The US Food and Drug Administration (FDA) has announced the publication of more than 200 complete response letters (CRLs), representing a significant step in its aim to improve transparency.
The “initial batch” of published letters, issued in response to applications submitted to the FDA between 2020 and 2024, is now accessible to the public, and the regulator said it is “in the process” of publishing additional CRLs from its archives.
The FDA issues CRLs to sponsors of drugs or biological products when it determines that it cannot grant an approval of an application in its current form. This is due to a range of reasons, including safety and efficacy concerns, manufacturing deficiencies, and bioequivalence issues.
Deficiencies are detailed in the letters; however, because the FDA has not previously published CRLs for pending applications, sponsors can misrepresent the rationale behind the decision to their stakeholders and the public.

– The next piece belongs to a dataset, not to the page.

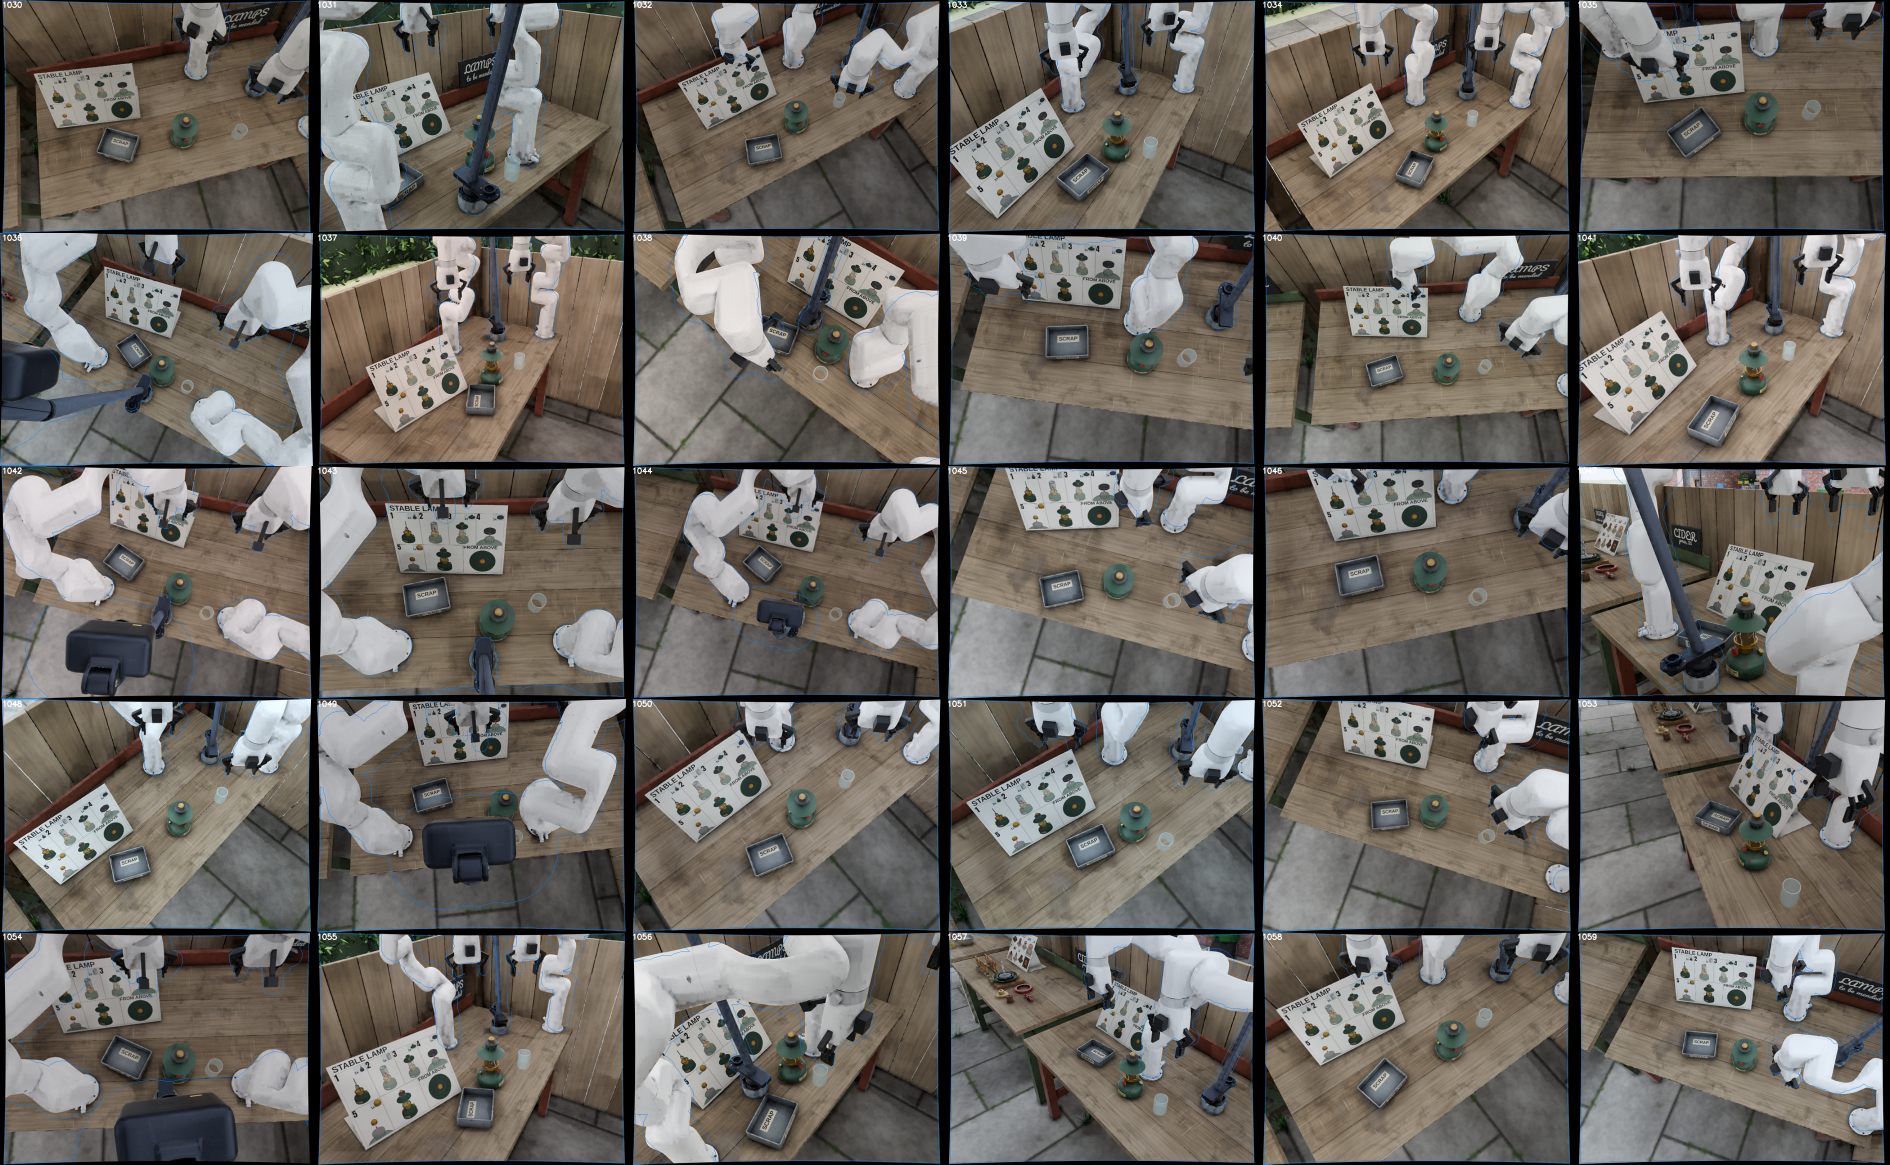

A 2015 analysis carried out by FDA researchers showed that sponsors avoided mentioning 85% of concerns surrounding safety and efficacy when announcing that their application was not approved.
The analysis also found that, when the FDA requests a new clinical trial for safety or efficacy, that critical information is not disclosed approximately 40% of the time, while lessons learned from non-approvals are also not shared within the industry.
It is hoped that making CRLs available will offer the public a greater insight into the FDA’s decision-making and highlight the most common deficiencies that sponsors must address before their application is approved.
FDA commissioner Marty Makary, said: “For far too long, drug developers have been playing a guessing game when navigating the FDA.
“Drug developers and capital markets alike want predictability. So today we’re one step closer to delivering it to them, with an ultimate goal of bringing cures and meaningful treatments to patients faster.”
The CRL publication is the latest in a series of initiatives recently introduced by the FDA. Last month, the regulator unveiled a new programme that will aim reduce its review time for certain drug applications from around ten to 12 months to just one to two months.
It also announced in May that all its centres will operate on a common generative artificial intelligence (AI) system by 30 June this year.